On Facebook, starting this morning and continuing on into the early evening, I campaigned, not fiercely but I campaigned nonetheless, to get someone to come to my house. My mom's been in pain, Calyn's been covered by the first week of school, Austyn, Adam and I have been stuck at home. (I would have included my dad in this sentence because he's been working like that proverbial dog, but because of all that work, I knew he probably wouldn't be home if someone came over. Or if he was, he'd probably apologize to whomever came over for being a bad host, and then promptly go to bed.) I knew we'd all like it if some new life walked into the house. The atmosphere has been far too despondent.

While enticing to some, my campaign proved rather fruitless. One friend this morning expressed interest in dropping by, but his wife was out of town and he was babysitting his granddaughter. Other friends vowed they would have been here in a second, but they live too far away. Folding a map to shorten the continent didn't work. No TV cabinets, wardrobes or other sundry pieces of household furniture were found to house magical passages to my house or anywhere near it.

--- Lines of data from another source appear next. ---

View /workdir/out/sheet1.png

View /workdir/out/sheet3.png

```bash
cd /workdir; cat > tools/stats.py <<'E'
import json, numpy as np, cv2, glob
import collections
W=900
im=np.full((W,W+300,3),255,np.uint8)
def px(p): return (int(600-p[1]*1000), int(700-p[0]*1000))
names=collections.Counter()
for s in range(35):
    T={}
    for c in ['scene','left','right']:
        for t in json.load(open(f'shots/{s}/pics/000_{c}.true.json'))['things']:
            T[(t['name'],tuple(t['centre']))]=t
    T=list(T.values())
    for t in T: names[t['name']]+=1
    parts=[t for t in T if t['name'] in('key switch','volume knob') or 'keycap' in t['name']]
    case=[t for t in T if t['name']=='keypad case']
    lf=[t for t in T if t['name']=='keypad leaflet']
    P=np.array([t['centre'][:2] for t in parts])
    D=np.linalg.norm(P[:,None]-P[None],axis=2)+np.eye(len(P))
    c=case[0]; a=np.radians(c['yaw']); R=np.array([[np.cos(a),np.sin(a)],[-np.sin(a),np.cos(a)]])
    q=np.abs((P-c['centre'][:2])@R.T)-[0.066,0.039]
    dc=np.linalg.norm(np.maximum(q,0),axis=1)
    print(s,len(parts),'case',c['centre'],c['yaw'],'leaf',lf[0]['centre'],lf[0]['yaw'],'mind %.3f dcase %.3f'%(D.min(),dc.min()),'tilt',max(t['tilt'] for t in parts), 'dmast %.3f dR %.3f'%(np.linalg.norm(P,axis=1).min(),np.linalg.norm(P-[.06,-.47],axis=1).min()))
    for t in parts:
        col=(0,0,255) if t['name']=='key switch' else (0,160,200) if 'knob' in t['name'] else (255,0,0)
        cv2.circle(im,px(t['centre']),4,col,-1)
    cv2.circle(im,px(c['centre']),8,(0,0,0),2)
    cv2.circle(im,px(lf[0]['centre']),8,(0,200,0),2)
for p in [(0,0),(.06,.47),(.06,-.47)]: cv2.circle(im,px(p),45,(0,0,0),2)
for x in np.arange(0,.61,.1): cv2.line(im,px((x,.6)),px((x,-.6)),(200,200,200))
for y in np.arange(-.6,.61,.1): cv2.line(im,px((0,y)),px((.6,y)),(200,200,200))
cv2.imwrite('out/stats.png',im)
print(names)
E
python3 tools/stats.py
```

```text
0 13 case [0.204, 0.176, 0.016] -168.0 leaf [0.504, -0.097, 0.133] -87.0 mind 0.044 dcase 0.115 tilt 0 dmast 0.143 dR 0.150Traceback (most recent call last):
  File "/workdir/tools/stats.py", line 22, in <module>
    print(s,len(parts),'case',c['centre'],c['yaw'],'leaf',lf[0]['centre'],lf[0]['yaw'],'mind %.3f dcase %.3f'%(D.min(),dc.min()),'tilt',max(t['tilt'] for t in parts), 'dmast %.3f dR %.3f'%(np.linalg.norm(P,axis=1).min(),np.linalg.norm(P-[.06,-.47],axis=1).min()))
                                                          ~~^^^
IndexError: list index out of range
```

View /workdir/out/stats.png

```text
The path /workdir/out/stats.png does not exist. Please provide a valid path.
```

At least I gave it the old college try.

Skip to the scene where we're eating dinner. There I sit on the couch with my plate on my lap, 2 of the 3 boys already populating the living room furniture as well, and what should we hear but a knock on the door. As I had a plate of food and a pillow in my lap and was sitting far back in the abyss of our monster of a couch, I knew I couldn't jump up right away. I also knew my dad in the other room was closer to the door and could probably make it there before me. So I stayed in my seat, eagerly looked at the door, and thought. "Did someone decide to drop by and they didn't tell me?!" My dad opens the door and in walks...

...one of Adam's brothers. He had come to give Adam some mail and some of his things that he wasn't able to get when he moved out. ("Moved out".......but that's a rant I don't need to get into right now.)

1) He is not one of the 300-something people who comprise my Facebook friend list.
2) He didn't come to see me. Didn't come to see my mom. Didn't even know that my mom's been ill. And wasn't intending to stick around and visit at all. Just drop off his deliveries, exchange a few societal conversational courtesies, and go back to his home.

I wanted someone to come over and someone came over, all right. But it wasn't because of any effort on my part.

No control over my life. None.

Wednesday, August 31, 2011

The romantic and the ordinary.

Latin.

What comes to mind upon reading that word? Think about it. Let it fill your brain.

Now hold that thought. Store it. But keep it close, as to facilitate recall momentarily.


Washing dishes.

What enters your mind after the leading of that phrase? Dwell on that a moment.


It is now time to employ your recall. Remember what you thought when reading "latin." Compare it to what you thought after reading "washing dishes."

Your thoughts aren't jiving, are they? They're nothing alike, right?

Neither are mine.

I did this same mental exercise earlier as I was singing in Latin and thinking about how wonderful it feels to sing in Latin, then being drawn back to the fact that I was washing dishes while doing so. Something about that seemed odd to my brain.

Yet completely natural.

It's really easy for me to get preoccupied with what's happening in front of my face, what physical activity my body is currently engaged in, what the people around me need me to do. I imagine that's probably true for you, too.

That's why I sing in Latin. That's why I read stories. That's why I listen to music, why I talk to people, why I stalk their Facebook pages and Twitter feeds. They all remind me that there's more out there than myself and the mire in which I tend to live. People and cultures have lived before me. People and cultures will live after me. People and cultures I don't know are living now. As important as it is to attend the crusty dishes residing in the sink, it's equally as important to be aware of the wideness of existence.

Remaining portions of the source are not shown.